In 1597, in his father's lifetime, Andrew Balfour was the feuar of the Orkney lands on Westray and Faray. Balfour complained to the Privy Council that Patrick Stewart, 2nd Earl of Orkney had menaced his tenants on Westray, and insisted they should not recognise Balfour's jurisdiction and courts. The Earl induced John Dischingtoun, Commissariat of Orkney, to fine his father, Michael Balfour, and subsequently confiscated his goods on the Mains of Westray at Noltland.
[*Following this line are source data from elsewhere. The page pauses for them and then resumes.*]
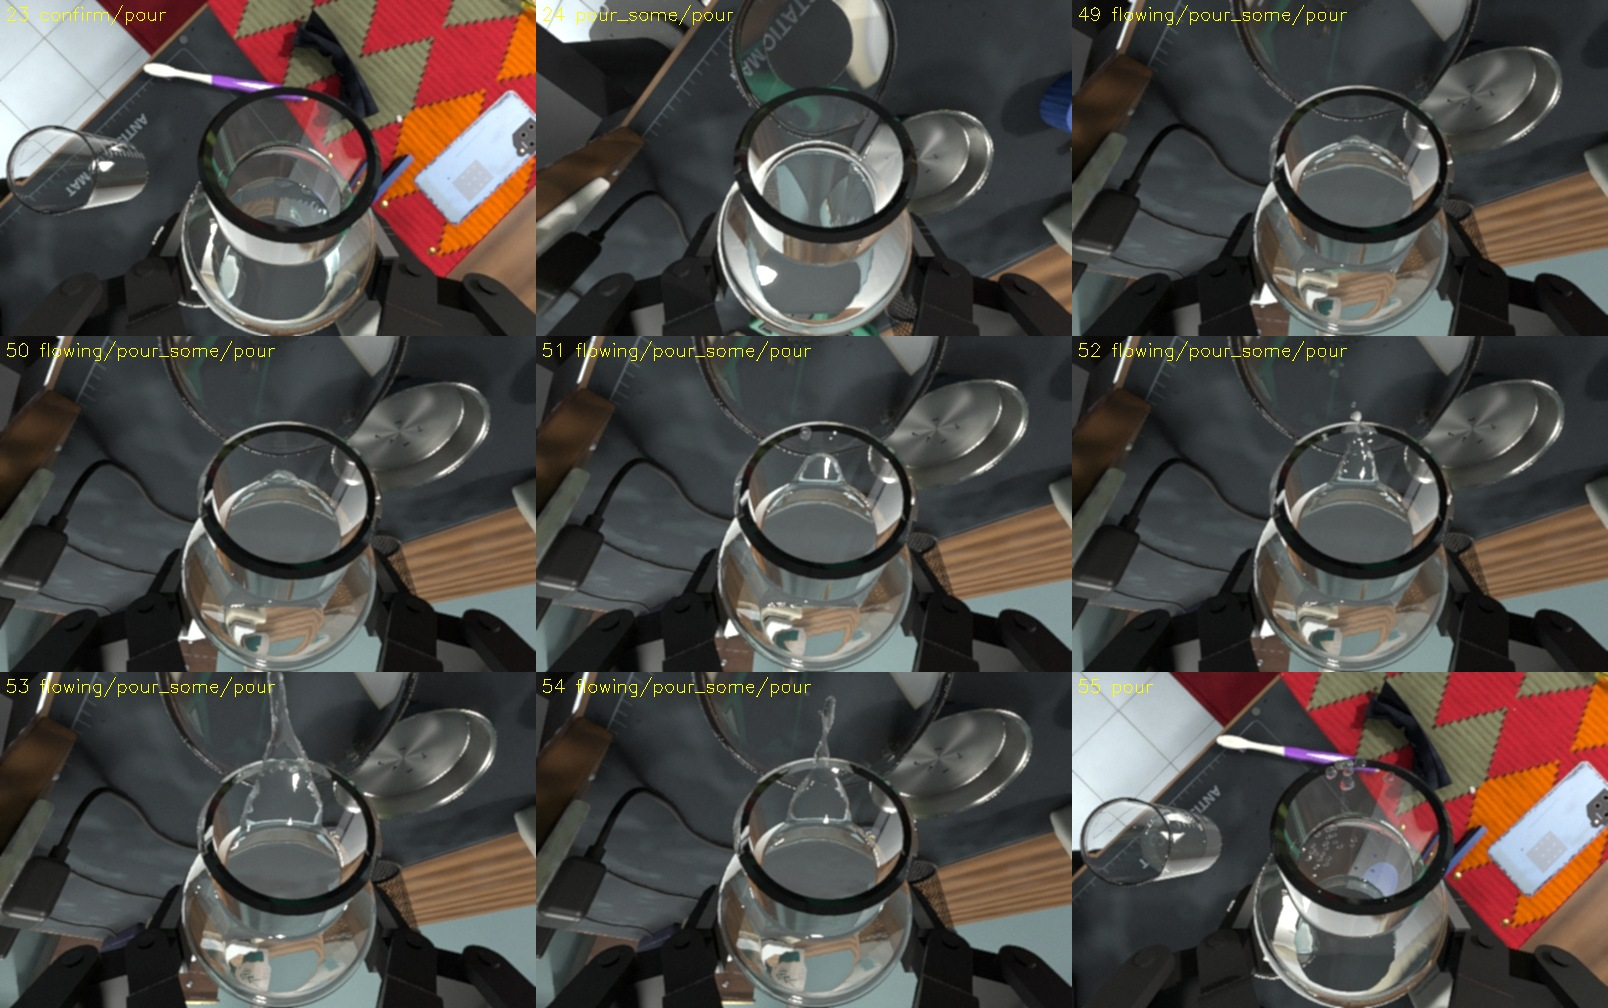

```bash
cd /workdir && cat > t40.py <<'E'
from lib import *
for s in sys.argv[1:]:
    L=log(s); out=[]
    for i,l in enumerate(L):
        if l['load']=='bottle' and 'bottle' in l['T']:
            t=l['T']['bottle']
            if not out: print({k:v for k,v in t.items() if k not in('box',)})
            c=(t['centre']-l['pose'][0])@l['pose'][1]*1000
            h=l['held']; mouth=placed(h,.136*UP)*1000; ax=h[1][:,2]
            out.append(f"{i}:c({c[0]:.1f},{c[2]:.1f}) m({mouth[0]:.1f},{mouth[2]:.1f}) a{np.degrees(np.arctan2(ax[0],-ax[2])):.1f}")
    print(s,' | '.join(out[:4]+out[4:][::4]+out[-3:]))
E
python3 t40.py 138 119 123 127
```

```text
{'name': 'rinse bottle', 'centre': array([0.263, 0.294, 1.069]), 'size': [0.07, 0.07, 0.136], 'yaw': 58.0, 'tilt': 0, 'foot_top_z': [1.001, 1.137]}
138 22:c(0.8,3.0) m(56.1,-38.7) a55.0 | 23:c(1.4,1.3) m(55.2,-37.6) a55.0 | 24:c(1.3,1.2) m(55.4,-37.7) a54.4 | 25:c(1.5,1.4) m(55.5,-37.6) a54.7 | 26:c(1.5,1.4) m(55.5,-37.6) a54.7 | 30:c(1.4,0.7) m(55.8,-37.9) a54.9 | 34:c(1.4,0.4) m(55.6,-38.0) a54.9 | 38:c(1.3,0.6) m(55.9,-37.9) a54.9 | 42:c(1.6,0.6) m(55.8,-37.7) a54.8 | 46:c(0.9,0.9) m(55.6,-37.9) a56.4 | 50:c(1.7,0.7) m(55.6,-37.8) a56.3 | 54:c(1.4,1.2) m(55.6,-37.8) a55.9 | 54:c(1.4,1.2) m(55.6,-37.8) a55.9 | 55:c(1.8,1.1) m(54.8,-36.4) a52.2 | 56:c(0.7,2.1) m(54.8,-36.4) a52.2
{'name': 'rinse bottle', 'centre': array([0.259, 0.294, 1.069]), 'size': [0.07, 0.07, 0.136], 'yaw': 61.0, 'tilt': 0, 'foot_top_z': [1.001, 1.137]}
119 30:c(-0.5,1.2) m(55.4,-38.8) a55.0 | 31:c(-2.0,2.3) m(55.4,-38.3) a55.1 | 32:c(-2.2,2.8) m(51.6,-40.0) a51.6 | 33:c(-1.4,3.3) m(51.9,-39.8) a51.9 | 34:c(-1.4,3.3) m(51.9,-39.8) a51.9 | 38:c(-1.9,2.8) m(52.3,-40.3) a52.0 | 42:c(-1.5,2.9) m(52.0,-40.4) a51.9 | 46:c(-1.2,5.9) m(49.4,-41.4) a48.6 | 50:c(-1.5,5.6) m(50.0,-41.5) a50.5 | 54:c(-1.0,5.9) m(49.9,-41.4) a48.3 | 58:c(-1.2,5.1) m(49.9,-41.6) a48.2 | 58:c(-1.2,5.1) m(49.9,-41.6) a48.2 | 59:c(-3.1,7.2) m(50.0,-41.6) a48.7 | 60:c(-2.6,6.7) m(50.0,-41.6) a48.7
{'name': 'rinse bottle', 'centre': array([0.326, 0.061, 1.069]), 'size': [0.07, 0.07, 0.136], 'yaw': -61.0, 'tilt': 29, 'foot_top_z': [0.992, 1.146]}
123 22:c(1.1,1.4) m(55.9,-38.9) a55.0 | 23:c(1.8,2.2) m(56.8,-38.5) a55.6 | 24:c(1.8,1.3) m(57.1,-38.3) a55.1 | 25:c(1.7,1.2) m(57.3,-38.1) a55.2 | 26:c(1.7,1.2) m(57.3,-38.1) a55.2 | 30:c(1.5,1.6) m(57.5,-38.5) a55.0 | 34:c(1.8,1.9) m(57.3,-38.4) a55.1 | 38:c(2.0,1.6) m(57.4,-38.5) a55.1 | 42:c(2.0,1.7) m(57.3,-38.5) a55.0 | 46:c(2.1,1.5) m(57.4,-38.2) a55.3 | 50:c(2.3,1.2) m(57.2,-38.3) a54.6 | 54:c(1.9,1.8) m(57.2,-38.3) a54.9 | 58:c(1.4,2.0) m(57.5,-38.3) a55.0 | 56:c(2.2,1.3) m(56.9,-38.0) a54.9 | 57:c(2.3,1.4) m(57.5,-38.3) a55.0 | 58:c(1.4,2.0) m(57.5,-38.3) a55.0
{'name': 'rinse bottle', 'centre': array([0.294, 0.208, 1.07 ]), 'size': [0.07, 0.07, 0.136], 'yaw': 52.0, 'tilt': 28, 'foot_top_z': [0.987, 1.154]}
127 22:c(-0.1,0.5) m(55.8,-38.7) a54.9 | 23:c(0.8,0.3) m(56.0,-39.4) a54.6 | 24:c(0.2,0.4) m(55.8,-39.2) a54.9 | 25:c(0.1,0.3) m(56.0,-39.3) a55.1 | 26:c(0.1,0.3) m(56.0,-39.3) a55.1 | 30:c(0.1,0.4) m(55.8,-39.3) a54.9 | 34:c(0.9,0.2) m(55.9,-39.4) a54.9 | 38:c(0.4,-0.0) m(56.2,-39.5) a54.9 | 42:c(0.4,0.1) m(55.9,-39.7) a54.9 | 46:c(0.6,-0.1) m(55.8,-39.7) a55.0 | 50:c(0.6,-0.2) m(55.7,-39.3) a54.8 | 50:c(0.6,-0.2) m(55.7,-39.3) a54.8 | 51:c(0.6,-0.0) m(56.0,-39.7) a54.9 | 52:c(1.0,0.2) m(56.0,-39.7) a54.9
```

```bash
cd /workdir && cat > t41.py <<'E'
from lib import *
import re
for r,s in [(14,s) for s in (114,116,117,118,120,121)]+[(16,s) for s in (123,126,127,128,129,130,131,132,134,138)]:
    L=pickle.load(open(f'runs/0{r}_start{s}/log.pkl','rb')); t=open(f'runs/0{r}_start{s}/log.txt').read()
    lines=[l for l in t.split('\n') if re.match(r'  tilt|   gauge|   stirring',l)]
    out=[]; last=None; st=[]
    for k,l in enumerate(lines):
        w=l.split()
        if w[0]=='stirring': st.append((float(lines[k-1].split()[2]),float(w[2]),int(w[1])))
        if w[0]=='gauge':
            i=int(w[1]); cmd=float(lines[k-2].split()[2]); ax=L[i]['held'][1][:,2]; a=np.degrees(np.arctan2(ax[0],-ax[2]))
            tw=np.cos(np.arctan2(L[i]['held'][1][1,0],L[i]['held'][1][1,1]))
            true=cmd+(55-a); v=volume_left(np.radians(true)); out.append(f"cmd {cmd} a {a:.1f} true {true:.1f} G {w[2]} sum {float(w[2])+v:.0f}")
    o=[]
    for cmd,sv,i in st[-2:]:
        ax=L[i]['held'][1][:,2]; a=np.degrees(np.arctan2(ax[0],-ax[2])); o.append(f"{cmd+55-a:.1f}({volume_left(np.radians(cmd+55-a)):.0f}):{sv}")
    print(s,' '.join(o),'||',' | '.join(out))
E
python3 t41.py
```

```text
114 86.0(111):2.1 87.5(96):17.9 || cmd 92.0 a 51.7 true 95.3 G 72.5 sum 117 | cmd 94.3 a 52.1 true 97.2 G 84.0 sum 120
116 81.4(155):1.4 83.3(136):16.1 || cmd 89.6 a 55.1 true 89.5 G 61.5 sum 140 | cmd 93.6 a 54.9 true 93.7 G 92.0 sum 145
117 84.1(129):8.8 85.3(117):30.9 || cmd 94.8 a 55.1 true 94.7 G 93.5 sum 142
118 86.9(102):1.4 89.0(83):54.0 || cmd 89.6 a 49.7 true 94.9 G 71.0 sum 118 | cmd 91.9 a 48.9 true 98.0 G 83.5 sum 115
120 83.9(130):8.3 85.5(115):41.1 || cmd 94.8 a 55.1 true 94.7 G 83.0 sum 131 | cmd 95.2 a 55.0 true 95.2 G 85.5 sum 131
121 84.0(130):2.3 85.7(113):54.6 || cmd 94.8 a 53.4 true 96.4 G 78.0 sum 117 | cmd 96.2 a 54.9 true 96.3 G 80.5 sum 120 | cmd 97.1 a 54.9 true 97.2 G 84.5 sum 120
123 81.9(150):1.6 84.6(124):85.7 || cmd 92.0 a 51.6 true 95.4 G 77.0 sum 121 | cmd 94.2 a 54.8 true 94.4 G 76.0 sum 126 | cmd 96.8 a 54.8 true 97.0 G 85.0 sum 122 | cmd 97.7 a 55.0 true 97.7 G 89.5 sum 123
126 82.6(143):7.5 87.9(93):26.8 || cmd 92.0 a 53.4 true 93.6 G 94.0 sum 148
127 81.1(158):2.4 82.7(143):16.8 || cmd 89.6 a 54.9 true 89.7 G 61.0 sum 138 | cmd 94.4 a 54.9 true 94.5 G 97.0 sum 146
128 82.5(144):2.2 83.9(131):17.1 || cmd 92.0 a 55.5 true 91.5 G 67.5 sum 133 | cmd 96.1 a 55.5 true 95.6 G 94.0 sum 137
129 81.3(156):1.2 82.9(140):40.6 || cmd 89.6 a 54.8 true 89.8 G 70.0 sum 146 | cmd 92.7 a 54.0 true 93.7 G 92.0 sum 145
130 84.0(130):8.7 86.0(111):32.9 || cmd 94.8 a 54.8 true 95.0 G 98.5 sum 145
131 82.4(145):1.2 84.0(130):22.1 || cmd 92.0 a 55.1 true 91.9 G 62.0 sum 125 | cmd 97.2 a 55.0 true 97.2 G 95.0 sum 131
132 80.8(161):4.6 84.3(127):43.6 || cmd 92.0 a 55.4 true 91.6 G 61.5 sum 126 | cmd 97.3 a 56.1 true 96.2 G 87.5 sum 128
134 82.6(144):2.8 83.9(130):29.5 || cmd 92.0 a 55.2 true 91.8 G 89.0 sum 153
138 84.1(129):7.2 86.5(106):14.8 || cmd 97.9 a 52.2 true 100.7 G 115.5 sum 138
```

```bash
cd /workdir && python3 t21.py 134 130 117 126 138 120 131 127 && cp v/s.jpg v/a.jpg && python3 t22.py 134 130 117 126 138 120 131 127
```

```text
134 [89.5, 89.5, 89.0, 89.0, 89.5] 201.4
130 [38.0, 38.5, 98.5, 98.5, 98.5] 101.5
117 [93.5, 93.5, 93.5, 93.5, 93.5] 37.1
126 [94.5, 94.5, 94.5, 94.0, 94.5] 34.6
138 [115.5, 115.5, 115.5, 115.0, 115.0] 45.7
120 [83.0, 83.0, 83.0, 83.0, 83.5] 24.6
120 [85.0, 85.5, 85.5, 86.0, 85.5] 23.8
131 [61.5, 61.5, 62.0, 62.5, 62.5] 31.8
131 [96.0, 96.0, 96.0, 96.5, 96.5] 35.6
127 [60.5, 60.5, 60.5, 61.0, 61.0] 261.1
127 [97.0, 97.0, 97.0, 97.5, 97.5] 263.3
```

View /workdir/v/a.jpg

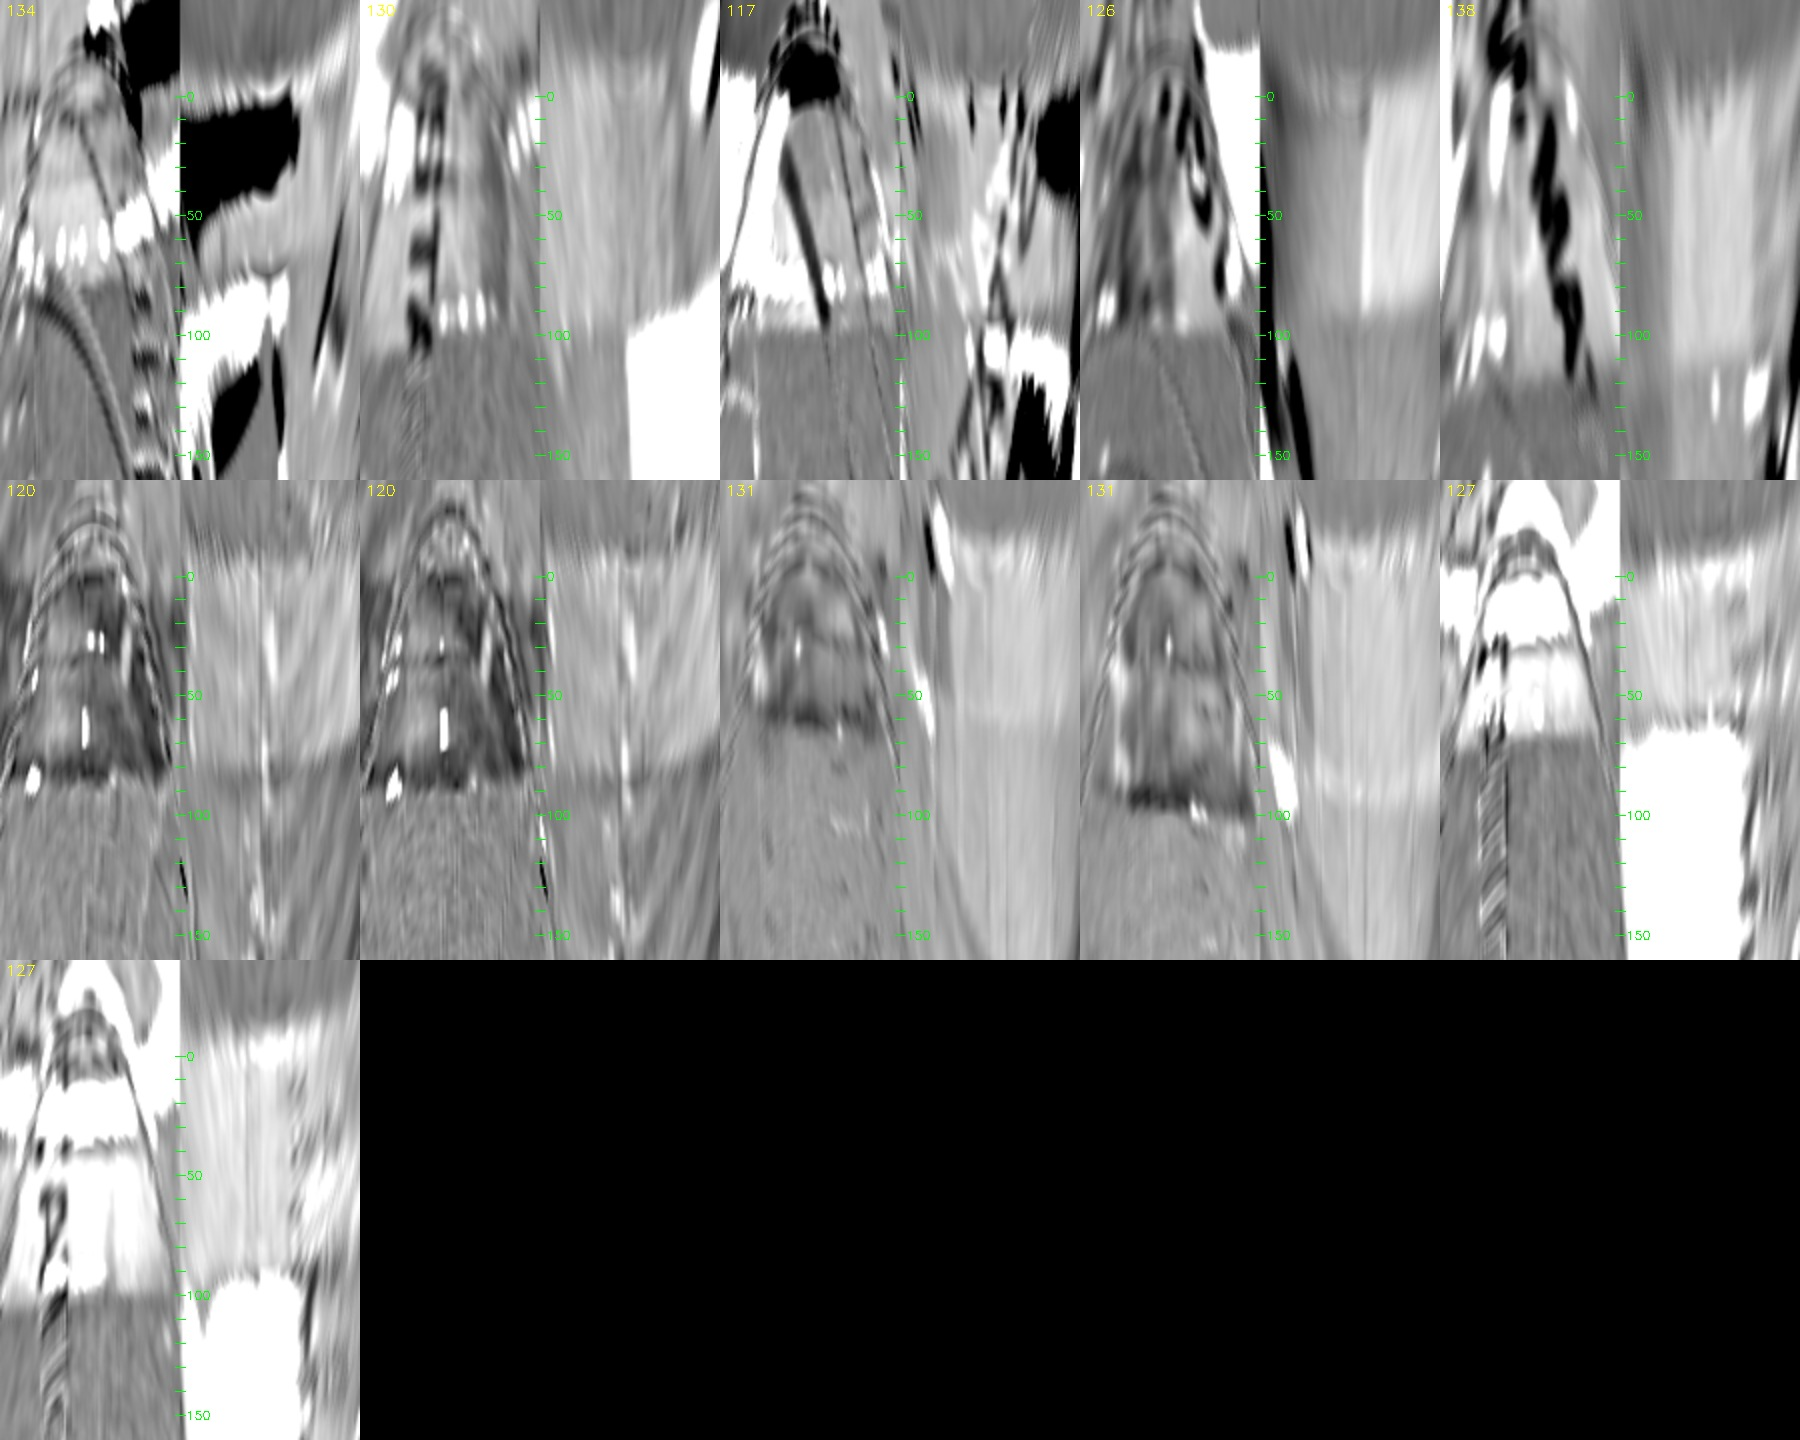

The Balfours had right of "wrack and wraith" on the coast which allowed them to profit from beached whales. The Earl of Orkney had taken 29 beached whales worth £3000 Scots which Andrew Balfour considered were his. In November 1597 the Earl's men took the cereal crops from the cornyards of Westray and Papa Westray, and in the spring took the livestock from the Mains of Noltland. In November 1598 the Earl's brother, William Stewart, besieged Michael Balfour in the house of George Balfour, Prior of the Charterhouse of Perth, on Westray.

He died in 1615.

==Marriage==
Andrew Balfour married Margaret or Mary Melville, a daughter of James Melville of Halhill and Christian Boswell, a daughter of David Boswell of Balmuto.